Ватутин спешит к нему.

— Ну, что скажете, Павел Семенович?

— Протаранили восемь километров. Дальше наступать невозможно. От дождя и тумана в лесу непроглядная темень. Огонь потерял точность. Танки заняли круговую оборону.

— Что же делать? Ждать утра? Опасно, придут новые «тигры» с «пантерами». Они укрепят оборону.

— И тогда второй Букрин... Я приехал посоветоваться с вами, Николай Федорович. Нам осталось пройти еще каких-нибудь три с половиной километра, и мы на оперативном просторе. Но как выйти на него? Как сейчас поступить?

— Я за ночную атаку. Надо что-то придумать... И совсем необычное... Может быть, как-то осветить местность? Пойдем на любой риск!

— Риск так риск! А что, если ударить при полном свете фар с воющими сиренами? — предлагает Рыбалко.

— Это уже хорошо. Но этого мало... Мало... — Ватутин продолжает напряженно думать.

— Света можно добавить. Включим фары бронетранспортеров и тягачей. Выпустим ракеты, откроем огонь из всех орудий и минометов, бронебоек, автоматов и в этом громе пойдем на решающий штурм.

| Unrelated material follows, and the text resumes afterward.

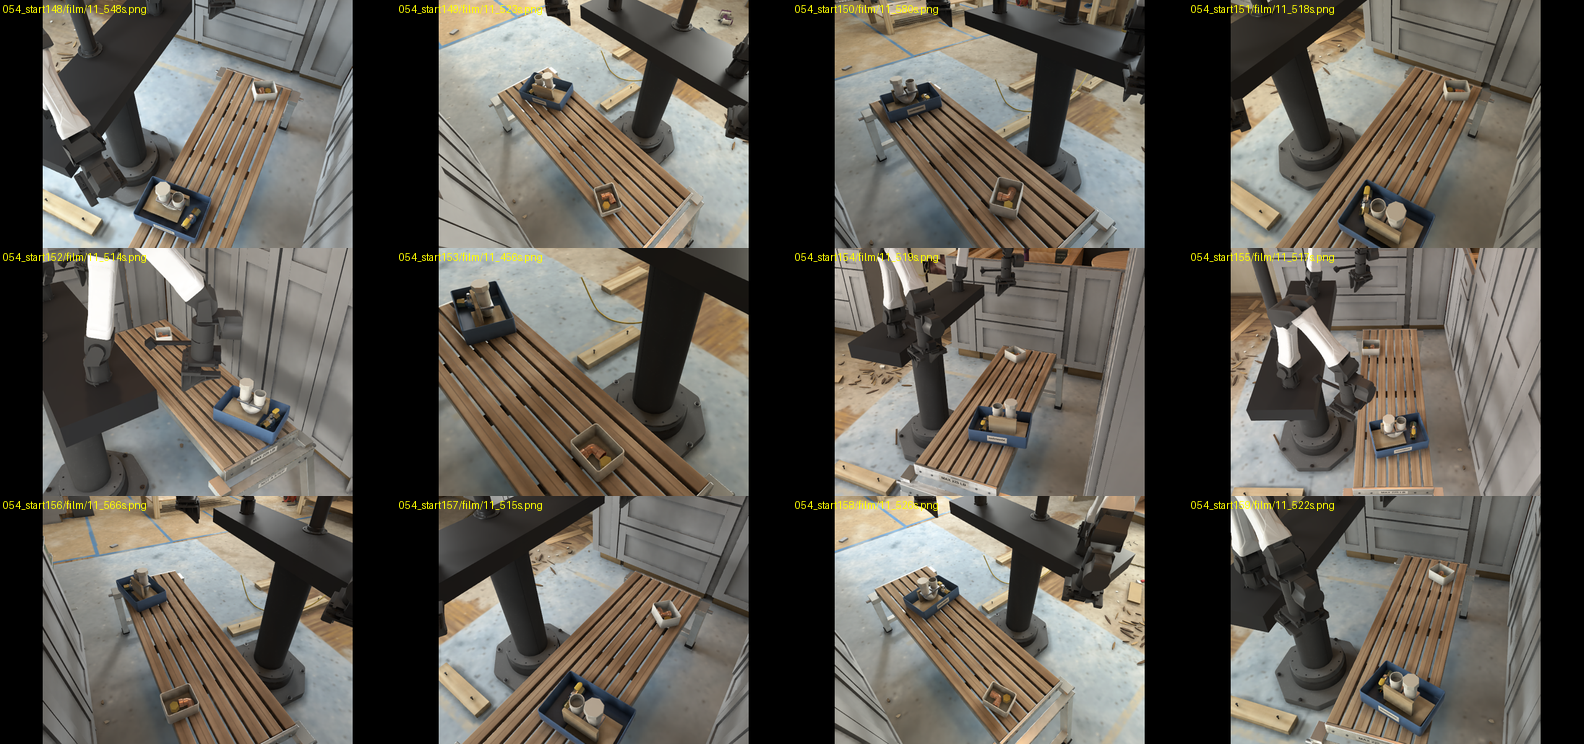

— Это уже совсем хорошо! Но еще не все... Не все... — Ватутин, встрепенувшись, берет командарма за локоть. — А вы знаете, как мы поступим? Выдвинем в боевые порядки прожектора и осветим лес... Этого гитлеровцы не ждут. С ярким зеркальным глазом... Так еще никто не наступал.

— Ночная атака с прожекторами!? Это подходит! — восклицает Рыбалко. — Дайте мне на это два часа.

— Готовьтесь, Павел Семенович. Свет — наше оружие. Мы должны обрушиться на них, подобно молнии в ночном мраке. Поэтому условным сигналом к решающей судьбу Киева атаке у нас будет: «Молния!»

За двадцать минут до начала атаки прожектористы заняли свои места в боевых порядках танковой армии и Рыбалко на своем КВ прибыл в первый эшелон. В последнее время больная печень все чаще давала знать о себе, но командарм мало обращал на нее внимания и оставался в строю. Превозмогая боль, он открыл верхний люк и навалился грудью на броневую крышку.

«Тихо... Как будто бы и войны нет», — подумал Рыбалко. Кто-то близко проскакал на коне. И вдруг повеяло далекой конармейской молодостью. В памяти ожили сигналы буденновских горнистов и прозвучал боевой клич: «Даешь Киев!» И на какой-то миг он увидел, как, изгибаясь, вперед проносится конная лава... И вот сейчас, через каких-нибудь три минуты, он, бывший буденновец, подаст сигнал к новому освобождению Киева. Наступая от Курской дуги до Днепра, танковая армия немало освободила городов и селений. И всюду пепел, пожары, горе и слезы. Больно думать: уже семьсот семьдесят шесть дней томится Киев в неволе.

— Пора! — сказал Рыбалко радисту. — Подавай сигнал к световой атаке.